Мое появление в совдепе в форме, с орденами и при оружии и в то же время в революционном звании комиссара произвело, по-видимому, впечатление, но все же на мою просьбу подписать приказ о формировании добровольческого Монголо-бурятского полка председатель совдепа ответил, что о каких-либо формированиях сейчас не может быть и речи, так как новая власть предполагает распустить всю старую армию. Я сейчас же дал ему прочесть мои полномочия от петроградского совдепа, кои предоставляли мне права не только по формированию революционной добровольческой армии, но и по контролю деятельности местных совдепов в пределах Иркутского и Приамурского военных округов. На это новый командующий войсками округа заявил мне, что он не оспаривает моих полномочий, но тем не менее все же должен предварительно снестись по прямому проводу с центральным совдепом, и только по получении оттуда прямых указаний он может дать согласие на мои формирования или запретить их. Меня плохо устраивала такая задержка, и я решил использовать свой последний аргумент, именно, постановление бурятского национального съезда; я добавил при этом, что отказ в удовлетворении желания бурят может повести к сепаратным формированиям, вызванным его нерешительностью, и тогда я должен буду применить в отношении иркутского совдепа вообще и его, председателя совдепа, в частности, ту власть, которая предоставлена мне петроградским совдепом, дабы не обострять отношений бурятской демократии к органам новой власти. Помимо этого, я заметил, что его согласие подписать приказ не может принести какой-нибудь вред, так как, если будет решено подвергнуть демобилизации всю армию, ей подвергнутся и мои формирования на общих со всеми прочими частями основаниях. Эти доводы наконец подействовали, и приказ был подписан. Отдание приказа дало мне возможность получить из окружного интендантства ассигновку необходимых для формирования средств на областное читинское казначейство, но затруднения в проведении дела этим еще не закончились.

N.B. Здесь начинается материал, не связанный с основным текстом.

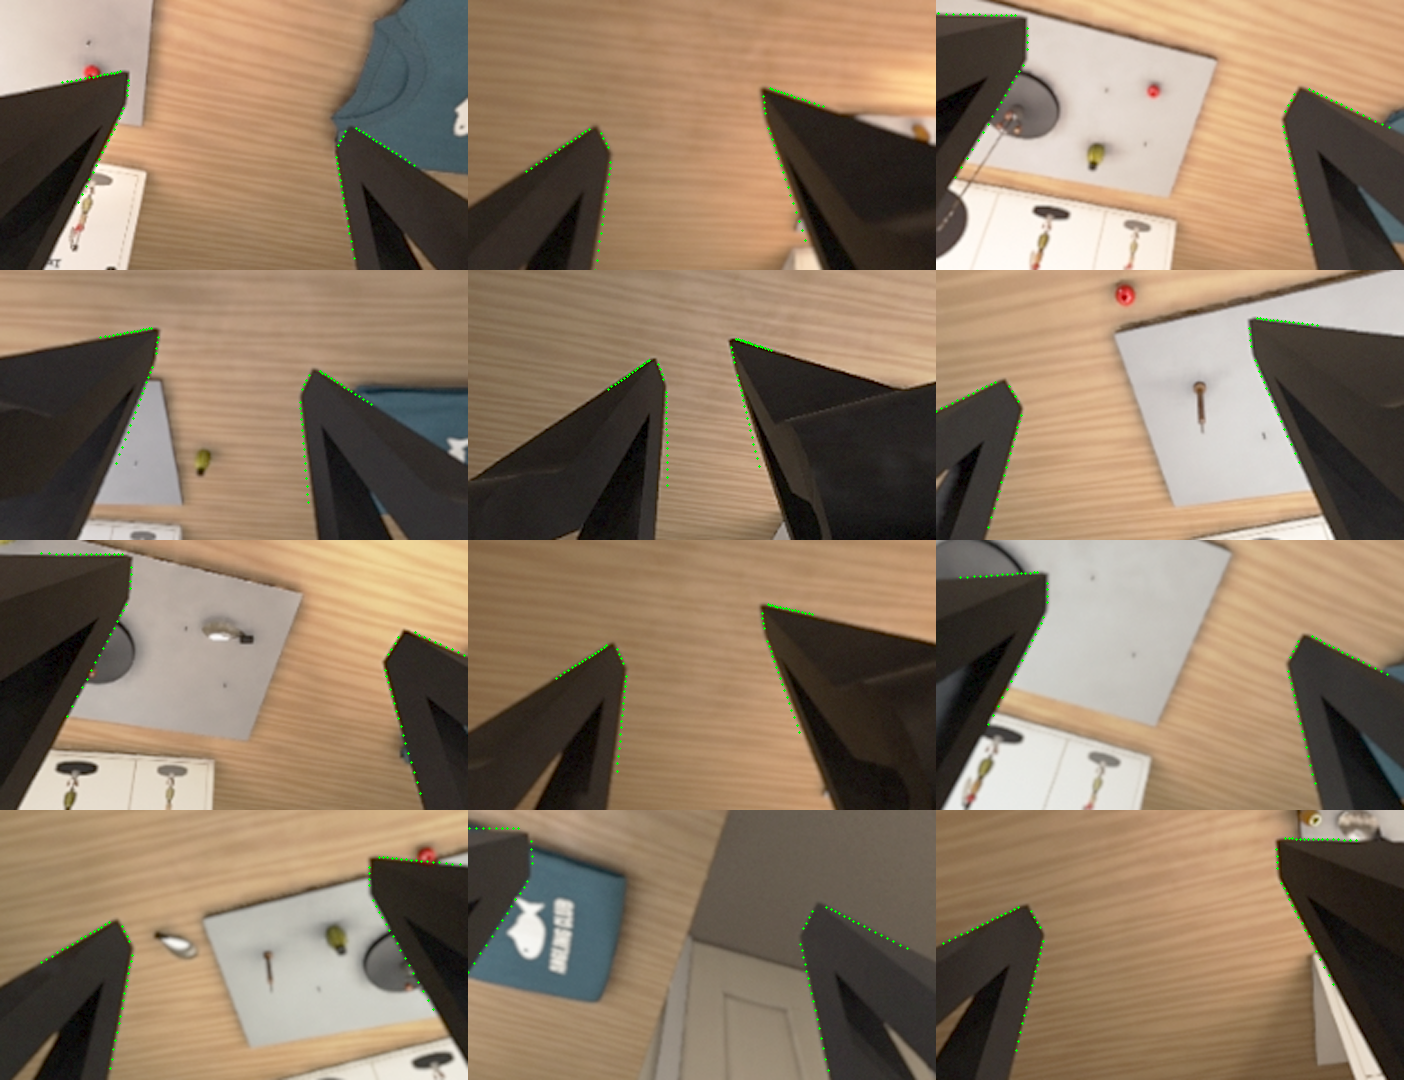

Дело в том, что в дни корниловского выступления, еще во время заседаний Войскового круга, последний, по моему предложению, послал телеграмму генералу Корнилову, приветствуя его и выражая готовность идти всем войском за ним, как за вождем народа. Надо полагать, это стало известно Керенскому, и, когда корниловское выступление было ликвидировано, из Военного министерства пришло приказание мне о прекращении всяких формирований и о возвращении моем в полк. На это я послал телеграфный рапорт в Ставку следующего содержания: «Престиж всероссийского Временного правительства, в силу большевистской пропаганды, весьма невысок, а отказ от начатого дела формирований окончательно уронит его в глазах инородцев Сибири, поэтому настоятельно ходатайствую не прекращать порученного мне дела формирования». Генерал Самарин энергично и авторитетно поддержал мое мнение о настроениях среди туземцев Сибири, и в конце концов мы получили благоприятный ответ из Ставки, который дал мне возможность продолжать начатое дело.
И после преодоления всех этих серьезных преград маленький случай неосторожной и излишней словоохотливости есаула Кубинцева, у которого я останавливался в Иркутске, погубил было все дело. Есаул Кубинцев поспорил с писарем Штаба округа из-за каких-то документов. В споре с революционным писарем он «пригрозил» тем, что дай де нам с есаулом Семеновым сформироваться, так мы вам тут «покажем». Это повлекло арест Кубинцева и необходимость тайного моего выезда из Иркутска. Уезжая, я взял с собою пять иркутских казаков добровольцами в свои части. Подъезжая к Верхнеудинску, я ожидал, что будут приняты какие-нибудь меры к моему аресту. Так и оказалось. Комендантом станции Верхнеудинска была получена телеграмма о задержании меня. Для выполнения ее он собрал роту дружины и оценил ею наш поезд при подходе его к дебаркадеру. Увидя неизбежность ареста, я приказал казакам не сидеть в вагоне, а выйти со мною и не отходить далеко от поезда, дабы вскочить в него при отходе. Как только мы показались из вагона, ко мне подошел комендант и стал спрашивать, кто я. Я назвал какую-то фамилию и пошел вдоль поезда. Чины дружины продолжали стоять, а комендант, очевидно, подозревая неправду с моей стороны, обратился к одному из моих казаков с тем же вопросом; тот заявил, что не знает. Тогда комендант в сопровождении двух конвоиров подходит ко мне и требует удостоверения личности. Я крикнул казакам — «ко мне» — те быстро очутились около меня, и я нанес короткий удар в подбородок коменданту, сразу сваливший его с ног. Казаки мои, обнажив шашки, атаковали дружинников, при этом двое из них были ранены уколом шашек. Рота дружинников разбежалась, а от дежурного по станции я потребовал пустить поезд ранее времени и передать по диспетчеру на следующую станцию поезда не задерживать. Дежурный и сам видел в этом лучший исход для того, чтобы избежать открытия стрельбы со стороны солдат.